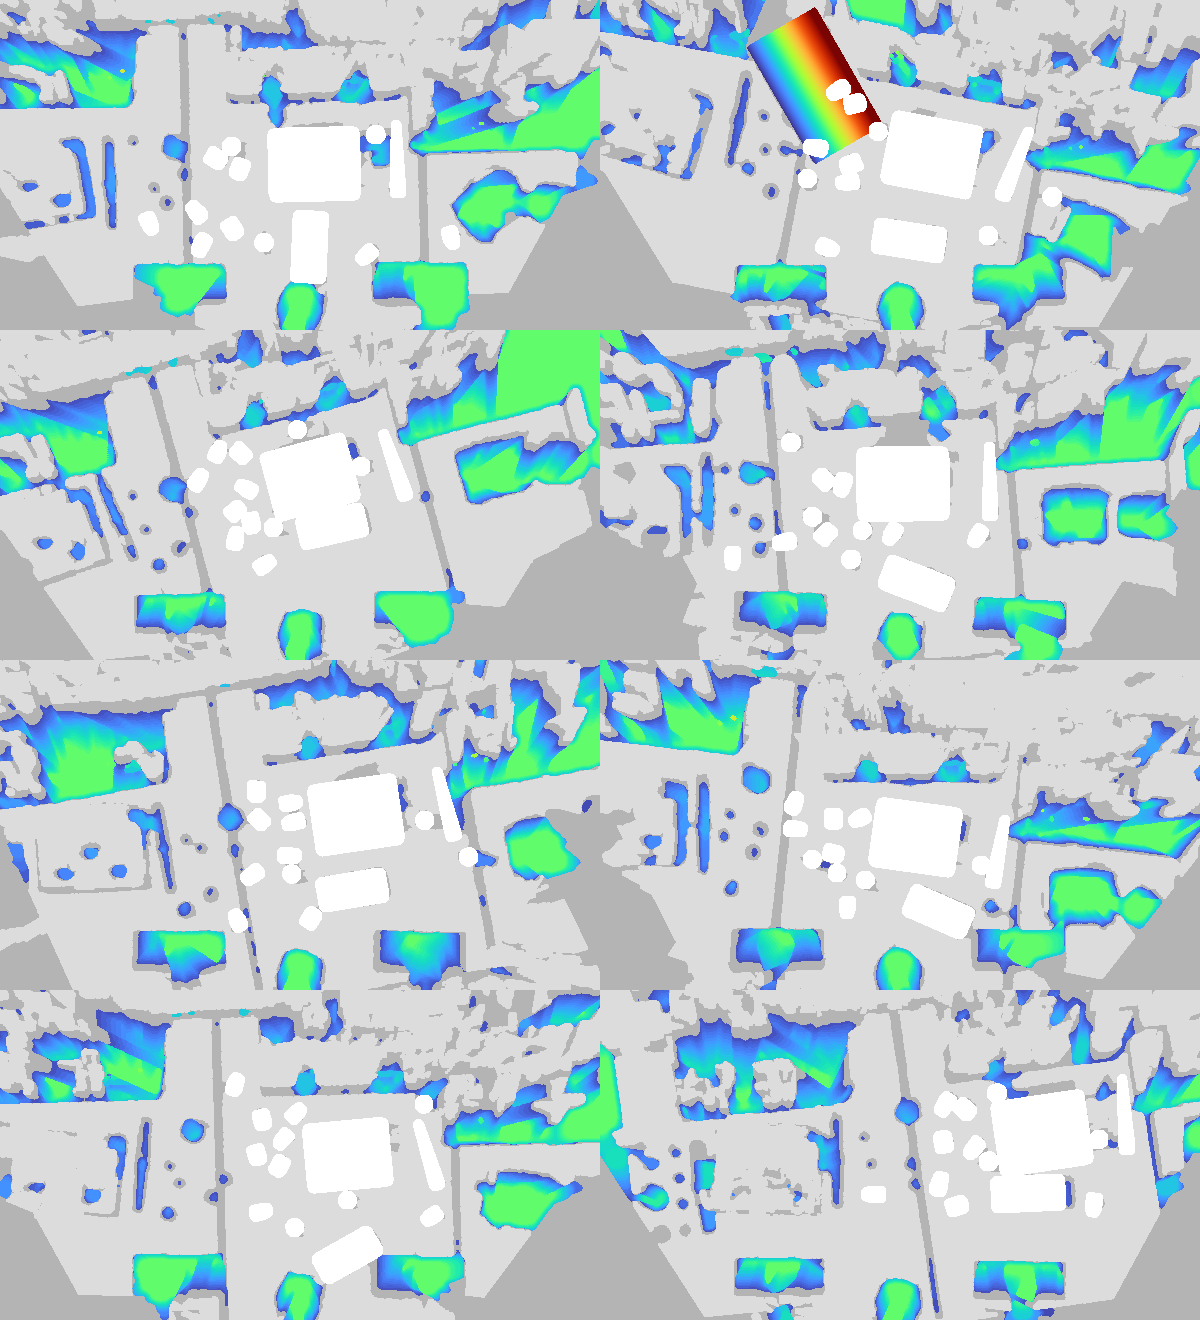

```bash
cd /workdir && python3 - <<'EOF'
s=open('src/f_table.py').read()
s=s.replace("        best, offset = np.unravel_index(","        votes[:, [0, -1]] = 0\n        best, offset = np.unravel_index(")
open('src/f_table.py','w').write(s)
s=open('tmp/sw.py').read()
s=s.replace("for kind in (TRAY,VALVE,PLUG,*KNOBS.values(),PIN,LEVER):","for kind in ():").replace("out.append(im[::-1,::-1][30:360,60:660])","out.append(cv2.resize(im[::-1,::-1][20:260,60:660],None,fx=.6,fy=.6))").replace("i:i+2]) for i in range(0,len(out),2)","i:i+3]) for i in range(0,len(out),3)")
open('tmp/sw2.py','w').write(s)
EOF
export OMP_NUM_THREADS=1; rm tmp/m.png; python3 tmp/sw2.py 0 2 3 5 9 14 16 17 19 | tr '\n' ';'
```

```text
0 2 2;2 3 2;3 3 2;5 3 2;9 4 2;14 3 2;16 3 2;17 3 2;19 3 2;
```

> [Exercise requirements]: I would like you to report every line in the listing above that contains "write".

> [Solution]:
open('src/f_table.py','w').write(s)
open('tmp/sw2.py','w').write(s)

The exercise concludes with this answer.